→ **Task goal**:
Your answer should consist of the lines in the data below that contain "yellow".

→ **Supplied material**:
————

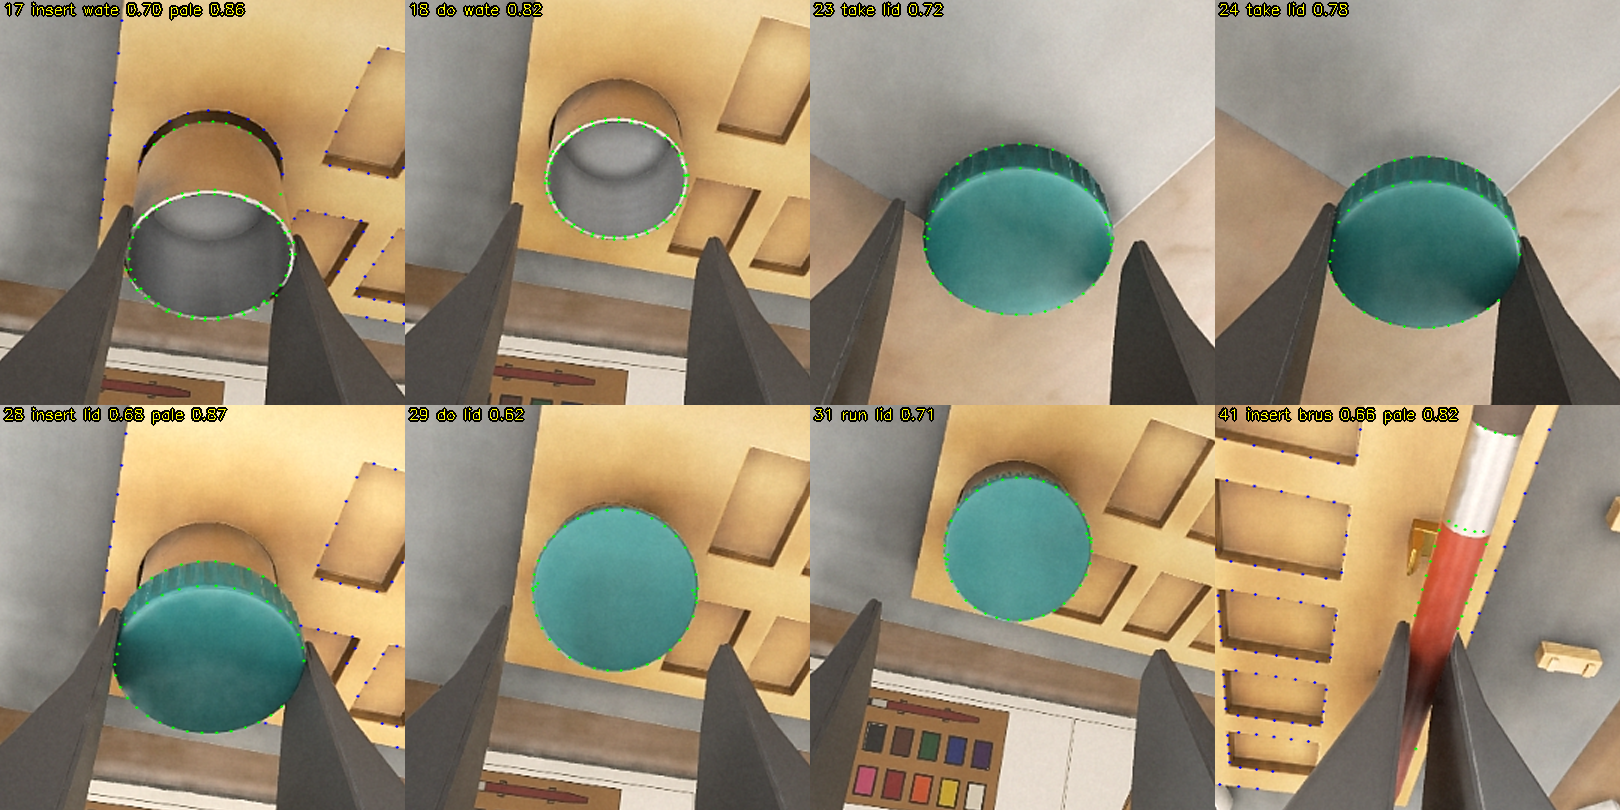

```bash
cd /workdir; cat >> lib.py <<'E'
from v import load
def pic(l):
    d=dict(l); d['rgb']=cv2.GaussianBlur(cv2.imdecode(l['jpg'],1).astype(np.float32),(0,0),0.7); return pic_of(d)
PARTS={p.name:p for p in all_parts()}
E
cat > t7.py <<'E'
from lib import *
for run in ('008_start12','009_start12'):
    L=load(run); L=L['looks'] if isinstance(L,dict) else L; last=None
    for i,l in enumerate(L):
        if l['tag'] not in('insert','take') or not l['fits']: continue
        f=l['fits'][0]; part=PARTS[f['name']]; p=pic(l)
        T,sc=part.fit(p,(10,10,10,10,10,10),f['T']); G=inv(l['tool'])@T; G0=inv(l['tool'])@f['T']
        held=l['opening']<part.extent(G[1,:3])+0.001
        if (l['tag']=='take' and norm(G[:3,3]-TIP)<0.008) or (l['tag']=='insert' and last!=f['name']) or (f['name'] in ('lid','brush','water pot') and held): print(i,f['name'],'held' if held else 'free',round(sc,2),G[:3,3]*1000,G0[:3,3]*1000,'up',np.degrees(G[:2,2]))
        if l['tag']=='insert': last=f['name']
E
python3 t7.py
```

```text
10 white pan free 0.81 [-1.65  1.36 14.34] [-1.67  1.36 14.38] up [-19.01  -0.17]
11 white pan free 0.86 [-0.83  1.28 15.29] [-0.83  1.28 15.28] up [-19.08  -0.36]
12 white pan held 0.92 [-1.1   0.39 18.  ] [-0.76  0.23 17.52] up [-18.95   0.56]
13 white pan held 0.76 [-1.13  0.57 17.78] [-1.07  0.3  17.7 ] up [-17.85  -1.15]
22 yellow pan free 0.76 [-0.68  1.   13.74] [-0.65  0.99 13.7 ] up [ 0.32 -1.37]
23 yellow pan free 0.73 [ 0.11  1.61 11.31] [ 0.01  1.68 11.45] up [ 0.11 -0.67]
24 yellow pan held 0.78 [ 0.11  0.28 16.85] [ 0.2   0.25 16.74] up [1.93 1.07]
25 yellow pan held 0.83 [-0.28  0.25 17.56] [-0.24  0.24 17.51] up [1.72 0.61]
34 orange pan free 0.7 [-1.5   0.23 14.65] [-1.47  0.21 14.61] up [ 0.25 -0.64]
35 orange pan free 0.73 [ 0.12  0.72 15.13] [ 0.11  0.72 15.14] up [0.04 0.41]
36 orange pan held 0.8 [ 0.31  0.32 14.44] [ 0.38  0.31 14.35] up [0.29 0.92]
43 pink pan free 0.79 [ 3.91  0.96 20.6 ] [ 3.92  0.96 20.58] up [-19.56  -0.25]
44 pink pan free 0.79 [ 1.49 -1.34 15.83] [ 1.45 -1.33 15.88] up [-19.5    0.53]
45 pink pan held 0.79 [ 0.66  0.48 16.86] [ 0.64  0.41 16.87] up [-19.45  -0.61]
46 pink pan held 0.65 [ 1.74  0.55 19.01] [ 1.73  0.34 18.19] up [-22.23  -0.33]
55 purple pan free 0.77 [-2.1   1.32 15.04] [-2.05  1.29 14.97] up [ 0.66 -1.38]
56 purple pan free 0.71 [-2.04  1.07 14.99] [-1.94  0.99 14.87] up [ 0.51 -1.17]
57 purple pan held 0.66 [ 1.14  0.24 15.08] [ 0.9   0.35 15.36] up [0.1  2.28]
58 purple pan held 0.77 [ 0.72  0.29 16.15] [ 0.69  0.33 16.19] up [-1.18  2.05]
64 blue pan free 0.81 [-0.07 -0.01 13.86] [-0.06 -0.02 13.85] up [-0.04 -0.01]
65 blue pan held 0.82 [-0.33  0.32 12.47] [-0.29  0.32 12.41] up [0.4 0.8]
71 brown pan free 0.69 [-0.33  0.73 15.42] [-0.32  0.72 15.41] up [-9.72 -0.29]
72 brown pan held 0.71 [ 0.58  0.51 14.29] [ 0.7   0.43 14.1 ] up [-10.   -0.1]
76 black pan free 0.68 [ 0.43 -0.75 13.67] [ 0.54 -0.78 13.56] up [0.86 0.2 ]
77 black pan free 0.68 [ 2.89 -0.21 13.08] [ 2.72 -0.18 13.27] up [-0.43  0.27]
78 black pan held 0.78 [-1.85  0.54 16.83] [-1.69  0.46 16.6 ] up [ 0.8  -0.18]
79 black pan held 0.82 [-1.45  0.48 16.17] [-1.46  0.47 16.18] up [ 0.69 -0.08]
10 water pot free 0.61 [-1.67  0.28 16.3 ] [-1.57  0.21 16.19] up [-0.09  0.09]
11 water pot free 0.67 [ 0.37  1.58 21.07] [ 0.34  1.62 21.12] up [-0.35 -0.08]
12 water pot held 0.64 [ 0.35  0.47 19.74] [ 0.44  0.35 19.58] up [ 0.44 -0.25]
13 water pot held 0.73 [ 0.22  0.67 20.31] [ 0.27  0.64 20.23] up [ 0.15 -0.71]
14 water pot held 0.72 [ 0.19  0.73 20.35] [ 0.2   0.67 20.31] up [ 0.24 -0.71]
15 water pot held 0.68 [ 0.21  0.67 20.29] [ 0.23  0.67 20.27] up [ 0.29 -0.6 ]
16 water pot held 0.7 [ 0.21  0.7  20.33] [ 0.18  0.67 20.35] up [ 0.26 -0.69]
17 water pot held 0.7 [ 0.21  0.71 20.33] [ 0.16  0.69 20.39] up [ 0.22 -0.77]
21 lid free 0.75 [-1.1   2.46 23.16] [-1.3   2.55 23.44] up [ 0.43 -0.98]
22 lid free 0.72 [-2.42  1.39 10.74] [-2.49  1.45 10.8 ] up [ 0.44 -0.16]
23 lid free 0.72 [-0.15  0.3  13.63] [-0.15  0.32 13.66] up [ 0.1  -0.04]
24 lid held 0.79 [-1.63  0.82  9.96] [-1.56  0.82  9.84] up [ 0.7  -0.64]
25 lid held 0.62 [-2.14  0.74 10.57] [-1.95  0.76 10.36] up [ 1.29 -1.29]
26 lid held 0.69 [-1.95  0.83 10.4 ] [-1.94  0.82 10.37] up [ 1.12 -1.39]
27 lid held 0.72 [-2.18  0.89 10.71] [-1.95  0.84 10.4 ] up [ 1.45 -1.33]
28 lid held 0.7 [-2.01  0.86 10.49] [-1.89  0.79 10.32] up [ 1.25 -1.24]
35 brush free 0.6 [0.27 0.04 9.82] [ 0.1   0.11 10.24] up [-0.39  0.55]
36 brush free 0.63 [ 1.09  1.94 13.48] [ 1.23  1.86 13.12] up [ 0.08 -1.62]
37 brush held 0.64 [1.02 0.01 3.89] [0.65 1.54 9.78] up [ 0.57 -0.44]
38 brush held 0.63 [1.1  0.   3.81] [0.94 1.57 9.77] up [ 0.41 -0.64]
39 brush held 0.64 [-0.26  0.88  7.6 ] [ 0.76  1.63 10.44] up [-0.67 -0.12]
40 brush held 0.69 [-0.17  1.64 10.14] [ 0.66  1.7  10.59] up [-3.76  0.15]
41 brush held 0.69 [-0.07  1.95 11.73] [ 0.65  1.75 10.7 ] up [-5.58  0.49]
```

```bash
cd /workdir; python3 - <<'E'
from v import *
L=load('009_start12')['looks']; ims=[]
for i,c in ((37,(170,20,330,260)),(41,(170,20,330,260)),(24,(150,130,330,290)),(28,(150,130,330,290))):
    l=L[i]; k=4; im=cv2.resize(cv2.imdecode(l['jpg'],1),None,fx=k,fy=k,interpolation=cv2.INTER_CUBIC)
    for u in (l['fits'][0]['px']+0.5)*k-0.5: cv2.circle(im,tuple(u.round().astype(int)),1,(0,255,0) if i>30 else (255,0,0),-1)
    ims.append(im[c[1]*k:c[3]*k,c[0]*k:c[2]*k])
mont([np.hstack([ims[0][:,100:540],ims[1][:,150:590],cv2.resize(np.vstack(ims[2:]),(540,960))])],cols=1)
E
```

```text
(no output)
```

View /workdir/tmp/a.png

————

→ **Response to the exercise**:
22 yellow pan free 0.76 [-0.68  1.   13.74] [-0.65  0.99 13.7 ] up [ 0.32 -1.37]
23 yellow pan free 0.73 [ 0.11  1.61 11.31] [ 0.01  1.68 11.45] up [ 0.11 -0.67]
24 yellow pan held 0.78 [ 0.11  0.28 16.85] [ 0.2   0.25 16.74] up [1.93 1.07]
25 yellow pan held 0.83 [-0.28  0.25 17.56] [-0.24  0.24 17.51] up [1.72 0.61]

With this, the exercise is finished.